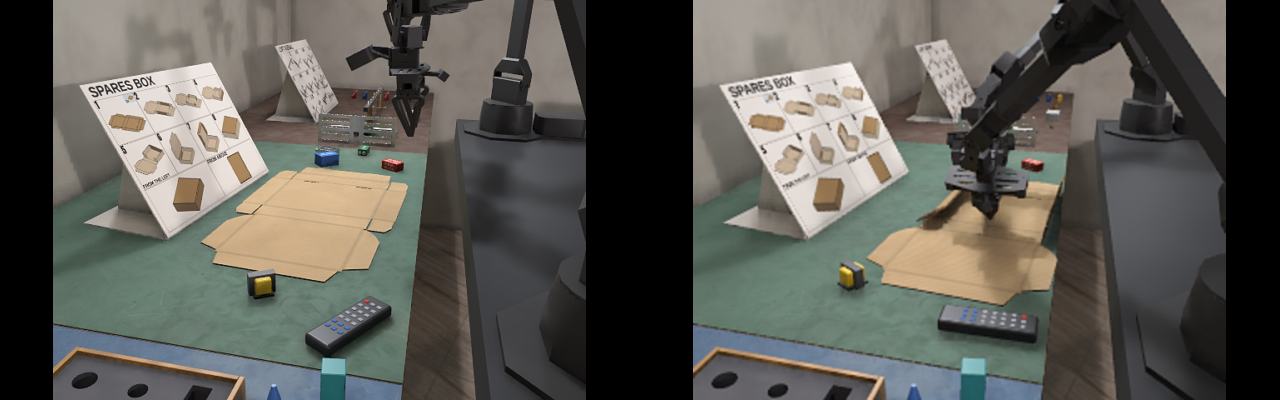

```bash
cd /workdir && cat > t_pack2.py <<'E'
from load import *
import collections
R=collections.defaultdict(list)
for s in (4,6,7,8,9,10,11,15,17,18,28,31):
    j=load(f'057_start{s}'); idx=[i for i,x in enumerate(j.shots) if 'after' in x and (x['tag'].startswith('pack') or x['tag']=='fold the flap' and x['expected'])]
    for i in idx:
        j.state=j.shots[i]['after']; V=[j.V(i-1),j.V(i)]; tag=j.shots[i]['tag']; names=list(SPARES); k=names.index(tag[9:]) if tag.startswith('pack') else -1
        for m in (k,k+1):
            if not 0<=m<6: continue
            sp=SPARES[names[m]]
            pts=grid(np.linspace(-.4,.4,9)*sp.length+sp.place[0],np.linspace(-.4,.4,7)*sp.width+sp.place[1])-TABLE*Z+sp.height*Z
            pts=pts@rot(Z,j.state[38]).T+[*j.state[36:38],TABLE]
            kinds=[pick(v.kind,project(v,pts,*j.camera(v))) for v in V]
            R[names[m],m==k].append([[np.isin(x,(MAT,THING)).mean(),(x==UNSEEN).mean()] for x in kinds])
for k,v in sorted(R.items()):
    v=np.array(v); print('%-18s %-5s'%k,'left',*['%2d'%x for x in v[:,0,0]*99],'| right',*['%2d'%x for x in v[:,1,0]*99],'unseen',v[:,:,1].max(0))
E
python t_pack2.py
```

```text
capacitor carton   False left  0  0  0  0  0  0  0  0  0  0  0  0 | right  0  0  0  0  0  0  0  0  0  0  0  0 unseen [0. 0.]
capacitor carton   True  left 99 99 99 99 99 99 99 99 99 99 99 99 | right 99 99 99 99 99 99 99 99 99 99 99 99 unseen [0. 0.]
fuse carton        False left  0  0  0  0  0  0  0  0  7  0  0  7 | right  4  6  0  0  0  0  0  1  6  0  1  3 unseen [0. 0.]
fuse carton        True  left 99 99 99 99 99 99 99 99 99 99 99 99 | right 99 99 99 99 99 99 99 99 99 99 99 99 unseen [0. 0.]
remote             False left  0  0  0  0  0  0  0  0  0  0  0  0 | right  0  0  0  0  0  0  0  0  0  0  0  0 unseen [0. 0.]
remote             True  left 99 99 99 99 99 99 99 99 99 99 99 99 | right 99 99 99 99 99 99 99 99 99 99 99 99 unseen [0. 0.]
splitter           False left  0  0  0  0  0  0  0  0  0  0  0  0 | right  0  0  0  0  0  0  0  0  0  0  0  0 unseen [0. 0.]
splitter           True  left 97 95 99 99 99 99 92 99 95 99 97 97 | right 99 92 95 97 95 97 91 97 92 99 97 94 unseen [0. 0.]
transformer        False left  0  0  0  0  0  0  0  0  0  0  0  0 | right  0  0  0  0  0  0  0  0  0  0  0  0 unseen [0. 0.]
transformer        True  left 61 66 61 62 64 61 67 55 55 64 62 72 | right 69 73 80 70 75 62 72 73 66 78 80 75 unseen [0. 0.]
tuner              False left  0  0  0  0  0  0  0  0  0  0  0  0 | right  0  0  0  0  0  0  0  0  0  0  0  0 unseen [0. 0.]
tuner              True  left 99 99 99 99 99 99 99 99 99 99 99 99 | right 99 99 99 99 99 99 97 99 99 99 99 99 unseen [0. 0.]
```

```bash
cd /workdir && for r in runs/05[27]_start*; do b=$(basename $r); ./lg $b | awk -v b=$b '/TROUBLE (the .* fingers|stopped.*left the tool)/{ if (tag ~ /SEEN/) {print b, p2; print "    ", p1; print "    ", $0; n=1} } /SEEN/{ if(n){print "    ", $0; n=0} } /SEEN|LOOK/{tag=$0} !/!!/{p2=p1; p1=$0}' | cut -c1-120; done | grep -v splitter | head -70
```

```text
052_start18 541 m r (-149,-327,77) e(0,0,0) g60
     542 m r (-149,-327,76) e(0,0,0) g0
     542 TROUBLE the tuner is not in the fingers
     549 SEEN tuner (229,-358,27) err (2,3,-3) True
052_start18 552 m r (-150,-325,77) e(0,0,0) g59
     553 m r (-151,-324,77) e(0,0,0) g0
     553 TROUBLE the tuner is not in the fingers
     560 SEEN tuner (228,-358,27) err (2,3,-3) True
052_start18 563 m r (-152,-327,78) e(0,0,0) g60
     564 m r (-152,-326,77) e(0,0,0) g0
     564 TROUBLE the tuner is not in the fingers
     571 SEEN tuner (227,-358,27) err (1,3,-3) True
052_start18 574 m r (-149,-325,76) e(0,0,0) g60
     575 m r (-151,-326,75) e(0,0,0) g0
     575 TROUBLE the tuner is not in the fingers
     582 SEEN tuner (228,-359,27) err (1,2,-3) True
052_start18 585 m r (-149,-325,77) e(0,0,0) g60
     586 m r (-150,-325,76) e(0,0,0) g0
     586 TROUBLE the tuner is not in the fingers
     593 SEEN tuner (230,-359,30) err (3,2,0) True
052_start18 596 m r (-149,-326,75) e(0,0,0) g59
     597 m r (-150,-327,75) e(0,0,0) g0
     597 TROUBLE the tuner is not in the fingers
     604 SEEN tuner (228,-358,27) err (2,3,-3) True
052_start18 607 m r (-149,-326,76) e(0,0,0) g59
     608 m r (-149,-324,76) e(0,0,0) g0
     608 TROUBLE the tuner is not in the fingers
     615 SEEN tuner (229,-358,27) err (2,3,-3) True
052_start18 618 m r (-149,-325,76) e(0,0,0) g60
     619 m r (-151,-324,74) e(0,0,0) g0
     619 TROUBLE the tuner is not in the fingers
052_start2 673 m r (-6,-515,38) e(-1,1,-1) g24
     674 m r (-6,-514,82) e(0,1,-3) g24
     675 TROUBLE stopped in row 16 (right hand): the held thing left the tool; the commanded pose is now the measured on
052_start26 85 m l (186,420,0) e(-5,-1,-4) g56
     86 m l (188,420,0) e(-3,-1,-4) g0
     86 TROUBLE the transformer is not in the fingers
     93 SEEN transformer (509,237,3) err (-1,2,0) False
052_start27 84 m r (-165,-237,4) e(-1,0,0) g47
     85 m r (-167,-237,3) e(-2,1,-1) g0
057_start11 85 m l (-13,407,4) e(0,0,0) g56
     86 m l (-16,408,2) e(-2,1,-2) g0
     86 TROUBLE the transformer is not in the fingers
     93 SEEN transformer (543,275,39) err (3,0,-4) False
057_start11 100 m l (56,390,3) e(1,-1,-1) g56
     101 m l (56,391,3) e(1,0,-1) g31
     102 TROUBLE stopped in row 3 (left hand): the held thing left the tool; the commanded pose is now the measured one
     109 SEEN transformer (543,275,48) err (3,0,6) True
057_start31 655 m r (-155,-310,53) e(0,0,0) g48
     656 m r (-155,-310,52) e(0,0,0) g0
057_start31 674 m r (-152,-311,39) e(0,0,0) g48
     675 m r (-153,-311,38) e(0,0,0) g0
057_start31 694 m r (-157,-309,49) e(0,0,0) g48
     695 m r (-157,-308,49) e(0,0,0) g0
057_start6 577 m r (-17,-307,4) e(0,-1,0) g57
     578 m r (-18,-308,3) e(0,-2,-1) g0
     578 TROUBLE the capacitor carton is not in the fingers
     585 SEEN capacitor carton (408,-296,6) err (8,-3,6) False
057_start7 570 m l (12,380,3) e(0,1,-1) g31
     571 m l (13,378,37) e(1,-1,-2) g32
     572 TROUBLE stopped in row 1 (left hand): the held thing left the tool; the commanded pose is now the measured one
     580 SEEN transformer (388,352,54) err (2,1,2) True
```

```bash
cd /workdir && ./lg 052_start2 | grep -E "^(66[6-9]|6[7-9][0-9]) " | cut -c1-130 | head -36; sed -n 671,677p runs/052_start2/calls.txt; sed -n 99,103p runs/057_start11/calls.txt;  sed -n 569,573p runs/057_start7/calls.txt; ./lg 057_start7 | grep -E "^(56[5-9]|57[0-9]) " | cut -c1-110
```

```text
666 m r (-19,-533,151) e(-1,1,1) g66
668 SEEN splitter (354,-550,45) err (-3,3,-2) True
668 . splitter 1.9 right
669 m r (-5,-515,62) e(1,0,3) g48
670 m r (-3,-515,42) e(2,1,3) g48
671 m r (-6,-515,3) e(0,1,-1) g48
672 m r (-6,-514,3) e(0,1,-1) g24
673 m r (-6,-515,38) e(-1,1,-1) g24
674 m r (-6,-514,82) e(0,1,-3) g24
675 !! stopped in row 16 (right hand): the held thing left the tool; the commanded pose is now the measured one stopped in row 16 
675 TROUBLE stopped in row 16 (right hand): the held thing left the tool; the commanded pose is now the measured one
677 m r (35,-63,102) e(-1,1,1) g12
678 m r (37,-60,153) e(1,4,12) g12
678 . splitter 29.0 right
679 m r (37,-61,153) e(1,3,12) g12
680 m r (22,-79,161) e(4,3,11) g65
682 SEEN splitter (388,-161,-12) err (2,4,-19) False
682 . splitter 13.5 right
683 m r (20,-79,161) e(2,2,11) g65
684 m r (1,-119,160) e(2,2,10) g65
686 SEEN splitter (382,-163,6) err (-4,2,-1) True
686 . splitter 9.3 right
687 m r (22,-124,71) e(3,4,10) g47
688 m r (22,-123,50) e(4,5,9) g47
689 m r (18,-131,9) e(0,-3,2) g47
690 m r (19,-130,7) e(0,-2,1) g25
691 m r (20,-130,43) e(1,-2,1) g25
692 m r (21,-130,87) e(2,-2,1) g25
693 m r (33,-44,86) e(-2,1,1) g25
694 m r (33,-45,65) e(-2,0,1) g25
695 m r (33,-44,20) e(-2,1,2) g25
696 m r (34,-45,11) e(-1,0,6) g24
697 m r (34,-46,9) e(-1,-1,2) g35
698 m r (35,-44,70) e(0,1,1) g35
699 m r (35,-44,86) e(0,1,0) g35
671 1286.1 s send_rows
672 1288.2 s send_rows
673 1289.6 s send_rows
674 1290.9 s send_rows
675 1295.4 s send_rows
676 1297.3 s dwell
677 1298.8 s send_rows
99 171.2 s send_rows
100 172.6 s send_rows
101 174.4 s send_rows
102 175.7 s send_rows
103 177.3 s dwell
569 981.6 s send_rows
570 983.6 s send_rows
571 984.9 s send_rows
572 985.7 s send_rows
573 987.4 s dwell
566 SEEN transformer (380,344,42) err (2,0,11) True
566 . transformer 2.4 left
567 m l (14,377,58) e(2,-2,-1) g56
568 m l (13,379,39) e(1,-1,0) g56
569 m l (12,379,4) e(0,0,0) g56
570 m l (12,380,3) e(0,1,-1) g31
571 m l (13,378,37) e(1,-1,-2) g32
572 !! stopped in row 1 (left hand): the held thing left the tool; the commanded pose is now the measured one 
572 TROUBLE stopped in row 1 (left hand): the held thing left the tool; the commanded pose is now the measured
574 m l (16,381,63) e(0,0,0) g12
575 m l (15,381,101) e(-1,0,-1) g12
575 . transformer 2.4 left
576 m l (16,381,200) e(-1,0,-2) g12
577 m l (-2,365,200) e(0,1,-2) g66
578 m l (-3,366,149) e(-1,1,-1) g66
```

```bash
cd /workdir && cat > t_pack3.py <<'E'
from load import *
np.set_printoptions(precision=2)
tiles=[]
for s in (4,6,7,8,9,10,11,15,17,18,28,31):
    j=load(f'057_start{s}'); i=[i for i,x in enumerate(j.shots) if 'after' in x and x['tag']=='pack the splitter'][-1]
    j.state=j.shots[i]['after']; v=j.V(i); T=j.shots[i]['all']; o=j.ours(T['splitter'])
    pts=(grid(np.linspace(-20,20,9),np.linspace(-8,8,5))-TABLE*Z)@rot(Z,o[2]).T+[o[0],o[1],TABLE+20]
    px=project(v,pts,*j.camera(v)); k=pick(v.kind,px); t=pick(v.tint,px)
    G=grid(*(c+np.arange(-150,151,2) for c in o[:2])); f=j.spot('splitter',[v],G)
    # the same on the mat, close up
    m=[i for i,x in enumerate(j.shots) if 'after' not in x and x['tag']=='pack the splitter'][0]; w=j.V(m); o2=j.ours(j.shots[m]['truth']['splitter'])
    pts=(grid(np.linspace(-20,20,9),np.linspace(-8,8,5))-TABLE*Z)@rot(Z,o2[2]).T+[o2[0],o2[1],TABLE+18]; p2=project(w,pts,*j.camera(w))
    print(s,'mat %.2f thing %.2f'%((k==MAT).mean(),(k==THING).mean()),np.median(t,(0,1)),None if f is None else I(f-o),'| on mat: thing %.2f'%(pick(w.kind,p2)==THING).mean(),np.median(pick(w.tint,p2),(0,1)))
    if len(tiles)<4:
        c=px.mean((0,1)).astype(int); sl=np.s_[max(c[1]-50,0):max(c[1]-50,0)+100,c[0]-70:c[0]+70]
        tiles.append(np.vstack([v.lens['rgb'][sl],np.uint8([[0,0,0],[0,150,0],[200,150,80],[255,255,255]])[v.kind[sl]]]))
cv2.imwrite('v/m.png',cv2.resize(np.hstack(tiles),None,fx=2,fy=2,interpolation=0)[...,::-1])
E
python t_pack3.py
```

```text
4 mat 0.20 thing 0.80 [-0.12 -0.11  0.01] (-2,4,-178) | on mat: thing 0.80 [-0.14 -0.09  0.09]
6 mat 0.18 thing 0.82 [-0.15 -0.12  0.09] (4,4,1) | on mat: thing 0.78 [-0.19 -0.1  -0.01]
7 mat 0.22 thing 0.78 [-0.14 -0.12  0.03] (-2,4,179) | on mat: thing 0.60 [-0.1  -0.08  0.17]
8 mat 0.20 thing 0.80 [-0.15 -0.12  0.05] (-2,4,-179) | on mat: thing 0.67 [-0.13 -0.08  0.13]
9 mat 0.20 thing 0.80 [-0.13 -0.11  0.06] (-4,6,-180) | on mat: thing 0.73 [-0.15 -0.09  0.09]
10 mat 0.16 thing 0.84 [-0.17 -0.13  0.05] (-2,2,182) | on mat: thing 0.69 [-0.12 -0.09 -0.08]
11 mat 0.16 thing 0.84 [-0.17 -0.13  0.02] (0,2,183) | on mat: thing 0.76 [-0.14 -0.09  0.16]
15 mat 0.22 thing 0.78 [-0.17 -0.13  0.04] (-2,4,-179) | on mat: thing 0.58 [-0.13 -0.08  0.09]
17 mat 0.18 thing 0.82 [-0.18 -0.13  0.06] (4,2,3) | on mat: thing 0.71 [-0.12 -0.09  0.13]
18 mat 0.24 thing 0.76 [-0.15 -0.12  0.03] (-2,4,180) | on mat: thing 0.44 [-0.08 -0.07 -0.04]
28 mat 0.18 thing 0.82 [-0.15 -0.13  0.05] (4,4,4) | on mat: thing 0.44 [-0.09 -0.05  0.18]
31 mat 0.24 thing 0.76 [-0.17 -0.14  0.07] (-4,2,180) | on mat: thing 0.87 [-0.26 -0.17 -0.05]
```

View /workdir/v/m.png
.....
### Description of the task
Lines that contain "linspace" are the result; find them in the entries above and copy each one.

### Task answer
            pts=grid(np.linspace(-.4,.4,9)*sp.length+sp.place[0],np.linspace(-.4,.4,7)*sp.width+sp.place[1])-TABLE*Z+sp.height*Z
    pts=(grid(np.linspace(-20,20,9),np.linspace(-8,8,5))-TABLE*Z)@rot(Z,o[2]).T+[o[0],o[1],TABLE+20]
    pts=(grid(np.linspace(-20,20,9),np.linspace(-8,8,5))-TABLE*Z)@rot(Z,o2[2]).T+[o2[0],o2[1],TABLE+18]; p2=project(w,pts,*j.camera(w))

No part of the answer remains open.